On a vu ces derniers mois, les prix des denrées agricoles exploser. Cette explosion des prix, reflet d’une demande accrue pour certains, spéculation pour d’autres, risque de modifier profondément le secteur agricole d’ici et d’ailleurs. Ces bons prix injectent dans le milieu agricole beaucoup de nouvel argent. Ils rendent l’activité agricole beaucoup plus intéressante. Cependant, ce nouveau contexte provoque spéculations et déséquilibres majeurs pour certaines productions tels le porc et le boeuf.
Sans faire de calcul complexe, on peut estimer que c’est plus de 750,000,000 de dollars qui seront injectés en argent nouveau dans les entreprises agricoles dans la prochaine année si les prix de la saison 2011-12 se comparent à la saison 2010-12. C’est beaucoup d’argent, mais cela ne veut pas dire que cet argent se répartira également entre les productions. Pour le secteur des céréales, ce sont de bonnes années, elles permettent enfin de réinvestir dans le matériel, les terres. Les productions animales ont vu leurs prix monter, mais leurs intrants qui sont composés principalement de grain ont monté encore plus creusant ainsi leur déficit encore plus.
Les règles environnementales de la dernière décennie ont favorisé, voir obligé, les fermes en production animale à avoir des superficies de terres importantes pour l’épandage des lisiers. Ceci a mis beaucoup de pression sur le modèle d’élevage hors-sol, qui est une ferme qui détient uniquement des bâtiments d’élevage et qui achète à l’extérieur ses intrants. Le contexte économique actuel rajoute de la pression sur ce modèle hors-sol, en le rendant pratiquement plus viable économiquement. Un producteur de porc qui cultive son maïs, est en mesure de profiter de la plus value que les prix actuels lui donnent, tout en baissant son coût de production, grâce à la valeur fertilisante du lisier.

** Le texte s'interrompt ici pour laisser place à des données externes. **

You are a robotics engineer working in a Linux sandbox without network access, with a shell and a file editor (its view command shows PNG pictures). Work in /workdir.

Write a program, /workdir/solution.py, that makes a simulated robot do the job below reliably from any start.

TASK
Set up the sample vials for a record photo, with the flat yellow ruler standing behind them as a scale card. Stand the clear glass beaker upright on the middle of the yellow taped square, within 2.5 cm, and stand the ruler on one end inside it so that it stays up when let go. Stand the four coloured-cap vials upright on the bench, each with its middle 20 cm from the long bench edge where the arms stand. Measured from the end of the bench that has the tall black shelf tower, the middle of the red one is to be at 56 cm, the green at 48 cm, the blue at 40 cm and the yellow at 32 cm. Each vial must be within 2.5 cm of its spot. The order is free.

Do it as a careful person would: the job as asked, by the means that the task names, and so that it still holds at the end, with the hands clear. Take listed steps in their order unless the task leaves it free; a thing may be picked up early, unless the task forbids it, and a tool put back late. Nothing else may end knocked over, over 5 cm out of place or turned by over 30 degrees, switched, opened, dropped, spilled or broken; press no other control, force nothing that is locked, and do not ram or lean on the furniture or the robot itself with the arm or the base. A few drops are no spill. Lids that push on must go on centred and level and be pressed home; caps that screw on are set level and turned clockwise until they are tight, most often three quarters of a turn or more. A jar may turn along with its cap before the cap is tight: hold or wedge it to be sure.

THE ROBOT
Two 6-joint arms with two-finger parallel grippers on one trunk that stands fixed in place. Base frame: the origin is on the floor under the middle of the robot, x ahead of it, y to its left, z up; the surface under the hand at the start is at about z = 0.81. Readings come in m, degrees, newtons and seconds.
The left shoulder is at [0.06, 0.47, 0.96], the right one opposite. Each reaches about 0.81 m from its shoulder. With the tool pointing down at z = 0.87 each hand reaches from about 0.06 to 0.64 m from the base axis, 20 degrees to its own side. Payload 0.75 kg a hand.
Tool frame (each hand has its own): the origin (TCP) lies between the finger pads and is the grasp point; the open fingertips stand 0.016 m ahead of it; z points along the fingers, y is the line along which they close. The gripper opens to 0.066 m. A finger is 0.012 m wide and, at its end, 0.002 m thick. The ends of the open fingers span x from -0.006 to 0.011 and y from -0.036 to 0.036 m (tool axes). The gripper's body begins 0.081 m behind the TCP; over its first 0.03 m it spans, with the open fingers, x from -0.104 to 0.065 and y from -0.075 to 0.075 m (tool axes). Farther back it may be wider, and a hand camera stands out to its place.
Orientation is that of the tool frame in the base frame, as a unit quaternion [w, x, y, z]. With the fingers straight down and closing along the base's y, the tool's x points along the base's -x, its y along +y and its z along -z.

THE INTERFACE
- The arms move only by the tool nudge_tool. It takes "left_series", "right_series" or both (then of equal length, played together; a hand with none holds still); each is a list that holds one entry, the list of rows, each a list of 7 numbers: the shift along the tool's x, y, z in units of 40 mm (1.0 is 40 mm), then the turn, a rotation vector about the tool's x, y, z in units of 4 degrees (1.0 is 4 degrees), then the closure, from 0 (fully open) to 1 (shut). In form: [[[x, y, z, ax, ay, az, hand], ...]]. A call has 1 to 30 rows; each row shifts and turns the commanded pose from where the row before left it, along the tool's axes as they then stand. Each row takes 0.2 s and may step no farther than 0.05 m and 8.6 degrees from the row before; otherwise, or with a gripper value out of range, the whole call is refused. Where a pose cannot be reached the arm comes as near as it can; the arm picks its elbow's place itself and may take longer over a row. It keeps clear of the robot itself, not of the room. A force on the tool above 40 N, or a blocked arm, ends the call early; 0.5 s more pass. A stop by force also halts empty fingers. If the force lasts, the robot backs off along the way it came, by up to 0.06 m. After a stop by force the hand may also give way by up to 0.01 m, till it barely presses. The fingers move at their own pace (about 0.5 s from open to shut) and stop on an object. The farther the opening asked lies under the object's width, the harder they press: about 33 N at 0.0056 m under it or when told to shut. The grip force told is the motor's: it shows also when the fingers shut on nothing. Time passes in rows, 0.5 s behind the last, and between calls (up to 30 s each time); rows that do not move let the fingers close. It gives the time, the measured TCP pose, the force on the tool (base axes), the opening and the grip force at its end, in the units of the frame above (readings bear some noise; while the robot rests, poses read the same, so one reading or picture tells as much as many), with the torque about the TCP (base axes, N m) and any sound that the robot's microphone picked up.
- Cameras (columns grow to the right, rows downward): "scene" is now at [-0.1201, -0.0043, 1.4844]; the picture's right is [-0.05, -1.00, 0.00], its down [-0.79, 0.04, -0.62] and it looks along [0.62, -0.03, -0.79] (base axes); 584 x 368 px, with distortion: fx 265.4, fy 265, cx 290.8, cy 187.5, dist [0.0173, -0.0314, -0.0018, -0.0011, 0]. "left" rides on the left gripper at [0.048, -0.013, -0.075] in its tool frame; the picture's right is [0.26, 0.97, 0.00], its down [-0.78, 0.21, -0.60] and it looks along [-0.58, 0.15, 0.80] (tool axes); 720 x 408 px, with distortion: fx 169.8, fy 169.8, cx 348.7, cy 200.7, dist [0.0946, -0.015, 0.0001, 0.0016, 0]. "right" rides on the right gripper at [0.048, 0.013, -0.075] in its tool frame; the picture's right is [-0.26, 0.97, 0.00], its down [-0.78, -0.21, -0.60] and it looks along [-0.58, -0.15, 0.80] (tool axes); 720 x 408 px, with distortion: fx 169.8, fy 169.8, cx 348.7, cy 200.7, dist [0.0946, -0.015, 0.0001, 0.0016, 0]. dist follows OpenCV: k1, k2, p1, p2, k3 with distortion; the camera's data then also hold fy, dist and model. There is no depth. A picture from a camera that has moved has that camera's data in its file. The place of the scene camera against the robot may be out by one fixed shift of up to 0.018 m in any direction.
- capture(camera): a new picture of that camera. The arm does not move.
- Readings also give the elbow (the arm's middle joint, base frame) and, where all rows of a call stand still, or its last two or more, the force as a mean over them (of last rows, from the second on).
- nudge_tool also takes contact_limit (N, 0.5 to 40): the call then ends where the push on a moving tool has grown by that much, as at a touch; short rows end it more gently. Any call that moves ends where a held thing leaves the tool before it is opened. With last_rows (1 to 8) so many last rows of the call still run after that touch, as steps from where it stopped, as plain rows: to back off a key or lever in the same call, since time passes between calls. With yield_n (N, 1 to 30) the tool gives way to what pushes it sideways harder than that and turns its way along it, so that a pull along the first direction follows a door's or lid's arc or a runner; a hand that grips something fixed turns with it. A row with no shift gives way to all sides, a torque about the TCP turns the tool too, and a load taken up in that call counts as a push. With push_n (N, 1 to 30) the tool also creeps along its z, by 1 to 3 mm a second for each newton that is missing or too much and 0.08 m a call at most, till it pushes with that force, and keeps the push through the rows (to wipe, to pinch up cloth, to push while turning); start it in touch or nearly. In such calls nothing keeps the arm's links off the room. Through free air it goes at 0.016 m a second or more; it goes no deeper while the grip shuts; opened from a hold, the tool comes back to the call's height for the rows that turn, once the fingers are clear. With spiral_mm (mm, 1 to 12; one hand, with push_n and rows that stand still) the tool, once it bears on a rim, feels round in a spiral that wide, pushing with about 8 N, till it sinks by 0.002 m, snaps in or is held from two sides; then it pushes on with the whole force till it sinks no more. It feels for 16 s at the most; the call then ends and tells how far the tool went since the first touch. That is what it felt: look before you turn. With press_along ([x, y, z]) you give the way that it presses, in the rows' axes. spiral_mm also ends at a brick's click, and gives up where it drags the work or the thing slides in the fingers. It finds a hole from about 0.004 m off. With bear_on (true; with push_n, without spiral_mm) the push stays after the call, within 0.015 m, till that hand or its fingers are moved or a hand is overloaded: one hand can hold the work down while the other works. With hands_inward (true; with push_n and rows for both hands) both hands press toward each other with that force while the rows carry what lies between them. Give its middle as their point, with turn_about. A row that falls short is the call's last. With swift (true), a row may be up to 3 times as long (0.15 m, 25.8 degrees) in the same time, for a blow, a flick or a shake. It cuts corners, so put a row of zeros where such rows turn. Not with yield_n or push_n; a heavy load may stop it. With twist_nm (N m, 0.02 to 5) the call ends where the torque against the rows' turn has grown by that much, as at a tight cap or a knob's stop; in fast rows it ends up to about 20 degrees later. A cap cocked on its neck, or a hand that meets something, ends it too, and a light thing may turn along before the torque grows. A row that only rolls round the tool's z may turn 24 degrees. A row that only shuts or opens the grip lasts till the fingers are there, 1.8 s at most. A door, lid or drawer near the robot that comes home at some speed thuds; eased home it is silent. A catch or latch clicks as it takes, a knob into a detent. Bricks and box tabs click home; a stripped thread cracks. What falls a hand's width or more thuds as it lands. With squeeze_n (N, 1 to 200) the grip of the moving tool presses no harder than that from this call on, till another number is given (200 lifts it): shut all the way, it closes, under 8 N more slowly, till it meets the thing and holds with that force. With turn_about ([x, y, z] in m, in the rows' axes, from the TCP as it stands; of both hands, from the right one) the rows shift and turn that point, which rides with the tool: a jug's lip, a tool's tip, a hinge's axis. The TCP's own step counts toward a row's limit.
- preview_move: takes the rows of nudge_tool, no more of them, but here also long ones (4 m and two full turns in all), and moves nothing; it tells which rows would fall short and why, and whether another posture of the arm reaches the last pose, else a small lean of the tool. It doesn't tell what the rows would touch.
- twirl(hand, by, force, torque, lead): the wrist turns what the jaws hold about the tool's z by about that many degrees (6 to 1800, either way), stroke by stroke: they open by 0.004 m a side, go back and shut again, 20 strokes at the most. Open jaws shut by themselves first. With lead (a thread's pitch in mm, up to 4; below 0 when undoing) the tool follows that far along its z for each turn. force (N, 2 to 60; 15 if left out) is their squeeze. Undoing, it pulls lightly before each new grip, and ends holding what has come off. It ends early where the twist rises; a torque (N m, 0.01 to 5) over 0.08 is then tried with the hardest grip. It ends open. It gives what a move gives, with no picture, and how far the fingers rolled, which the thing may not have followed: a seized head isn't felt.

Certes, le maïs subventionne le porc, mais il permet à cette entreprise dans son ensemble de survivre et d’attendre l’ajustement des prix dans le porc. L’entreprise hors-sol n’a pas cette possibilité; elle voit ses coûts de production exploser, et en plus la disposition de ces lisiers reste une charge.
Dans un contexte où le gouvernement cherche à moderniser ses programmes de soutien, il devrait tenir compte de ce nouveau contexte, adapter ses programmes, mettre au centre de son soutien les fermes d’élevage qui cultivent et utilisent leurs grains. De tels programmes, même largement bonifiés, coûteraient globalement moins cher au gouvernement et permettraient à l’ensemble de la société de profiter de cet accroissement des prix agricoles.